Where as if I would do the same with MP3, I would continulously apply lossy compression
 
....
Dude. How did you not know about the magic rocks?
 
Tell us the tale of the magic rocks
For I am ignorant as well
 
10:33 AM
Please educate me!
 
Oh god
machinadynamica.com/index.html on the whole is a great troll
get caught up and let me know. I have stories
 
Oh my god. This is a gold mind.
 
I found the manual and that's a ... 50 dollar network card with a branded PCB and a heatsink
and unlike MD - this is actually almost serious
 
Damn, it's as if these people wanted to be scammed
 
10 000 dollar power cables?
is a thing
its literally a PC kettle style lead with a oversleeve and a bunch of sandblastic media
 
10:37 AM
I will quit my job and start selling audio equipment.
 
Though I have to say, I hear a lot of people dabbing on Tidal. I actually used it to buy Fear Inoculum and it worked perfectly
And regarding that, I have to tell you the funniest comment I have ever read on youtube
 
Lets consider this
My country burns trash and dinosaur farts, I mean natural gas.

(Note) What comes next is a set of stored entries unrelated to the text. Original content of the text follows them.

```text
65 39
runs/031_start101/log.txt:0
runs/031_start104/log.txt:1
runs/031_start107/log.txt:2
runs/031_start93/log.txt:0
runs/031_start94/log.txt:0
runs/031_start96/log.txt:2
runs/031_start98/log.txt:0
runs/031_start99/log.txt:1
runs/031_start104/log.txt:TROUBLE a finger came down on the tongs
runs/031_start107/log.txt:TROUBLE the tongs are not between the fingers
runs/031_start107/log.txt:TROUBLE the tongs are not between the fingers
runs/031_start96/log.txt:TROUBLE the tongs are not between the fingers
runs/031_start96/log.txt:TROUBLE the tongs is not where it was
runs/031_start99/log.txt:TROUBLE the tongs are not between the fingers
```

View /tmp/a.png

then sends the power through whatever cables the lowest bidder sold
to my apartment, wired with builk cable by an old chainsmoking electrician
and yet
that last 2 feet of cable apparently matters
 
@JourneymanGeek Quiet! Your critical thinking will disturb the audio waves.
 
....
I'm actually shocked no one introduced you guys to the sport of audiophile snark
Meanwhile...
I'm a little picky over my headphones (I love my FA003s and am sad they are no longer in production) - and I do actually have some dedicated audio gear.
 
Guy One writes:
> My 7-year-old daughter just listened to this track and said "Wow, those two drummers sound really great" and I said "Yeah, Danny Carey is a genius" and she was so surprized it was just one drummer. Now she's in her room and I can hear the album on repeat. So proud of her.

To that, Guy Two replies:
> Yeah, something similar happened to me. I was just listening to Pneuma, when my 3-month-old son came by and said: "You know Dad, I don't want to be *that guy*, but I think we should all give the album some time to unfold before writing overly positive or negative reviews of Fe
 
10:42 AM
but seriously, your hearing is not that good
 
@JourneymanGeek I just recently got myself a pair of WH-1000XM3 and I'm really happy with them
 
My favourite 3.5mm interconnects?
"Er... they're purple. From DX"
 
They're comfortable to wear, the battery lasts quite long and the noise cancelling is really nice
 
though I do subscribe to geek's theory of "If you can beat someone with it, and it still works, its good"
 
A good way of looking at things
But in regards to Fear Inoculum: I really like the album, especially the first half. The later songs I haven't had as much time to listen to yet, but I like what I hear so far
 
10:45 AM
Its like food ;p
Some people talk about the nuances - but I just want to have something that makes me feel happy :D
 
Absolutely. Except that food is (usually) a natural product, meaning that there are always subtle nuances
I can absolutely believe that someone can taste the difference between wine of the same region, of different years
 
sure but some folks are just so...
uhm
what's the right word
snooty over it
 
The best thing is when people claim they can hear a difference between 44khz and 88 khz
No, you can't, because your hearing only goes to 21khz AT BEST
And 44khz can replicate those signals perfectly
 
lol
the 44khz isn't dynamic range
its sample rate
 
Yes, I know. But sampling rate directly corelates to the highest frequencies that can be reproduced
 
10:49 AM
eh, a bit.
but also other stuff
 
As in?
 
well in theory, how close to analog it is
and y'all probably would get the shannon theorem better than I do
 
Yes, but let's imagine a simple sine wave with 100 hz
I would need a sample rate of at least 200 hz to be able to perfectly replicate a 100hz signal. A higher sample rate would not give me additional benefits
In signal processing, the Nyquist rate, named after Harry Nyquist, is twice the bandwidth of a bandlimited function or a bandlimited channel. This term means two different things under two different circumstances: as a lower bound for the sample rate for alias-free signal sampling (not to be confused with the Nyquist frequency, which is half the sampling rate of a discrete-time system) and as an upper bound for the symbol rate across a bandwidth-limited baseband channel such as a telegraph line or passband channel such as a limited radio frequency band or a frequency division multiplex channel...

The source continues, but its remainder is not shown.